Abschließend erklärt der Showrunner auch: „Es gibt definitiv Dinge, die ich anders machen würde. Das Wichtigste, was ich ändern würde, ist, wie ich mit den Leuten umgehe. Ich habe den Leuten definitiv manchmal nicht das Beste von mir gegeben, ich habe nicht genug Geduld gezeigt. Ich konnte übermütig sein und definitiv zu ehrgeizig, und manchmal einfach nur unhöflich und unausstehlich, und es tut mir leid, dass ich das jemals war.“
Kritik an Dan Schneider hält an
Schneider will also die Anschuldigungen entkräftigen und sich für einige Situationen entschuldigen. Online wird diese Entschuldigung jedoch nur teilweise angenommen. Denn viele betonen: dafür ist es zu spät. „Warum geben wir ihm eine Plattform?“, fragt etwa eine Userin. Viele betonen: Das Interview ist für den Nickelodeon- Showrunner ein PR-Move, bei dem er seine Seite zeigen kann, ohne dafür Konsequenzen zu tragen oder direkt Nachfragen beantworten zu müssen. Vor allem deshalb, weil das Gespräch mit einem seiner ehemaligen Mitarbeiter ist. Und im Gegensatz zu den zahlreichen Menschen, die in der Dokureihe offen gesprochen haben, dürfte dieser kein Problem mit Schneider haben. Denn wieder und wieder zeigt sich in dem Gespräch: Schneider bekommt eine Plattform; Nachfragen oder kritische Anmerkungen gibt es keine.

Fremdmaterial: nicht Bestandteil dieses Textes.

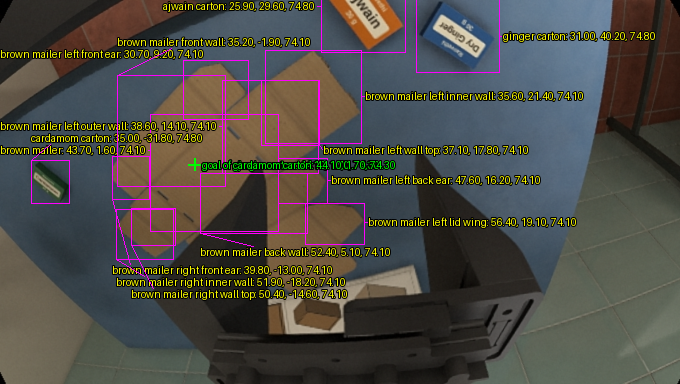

„Das ist erbärmlich […] Er wird von einem Mann interviewt, den er zuvor angestellt hat“, kritisiert ein User online. Dieser „Bias“ des Interviews wird von vielen weiteren hervorgehoben. Sie wünschten sich stattdessen, Schneider hätte sich einem „richtigen“ Interview gestellt und die Fragen von kritischen Journalist:innen beantwortet. So, sind sich viele sicher, hätte das Gespräch nämlich einen ganz anderen Lauf genommen. Stattdessen bekam er jedoch die Chance, sich selbst zu inszenieren, behaupten einige.
Das zeigt sich auch mit Blick auf das Interview. Denn die Kommentare bei dem Youtube-Video sind deaktiviert. Kritik findet sich also ausschließlich in den Sozialen Medien und unter Reposts.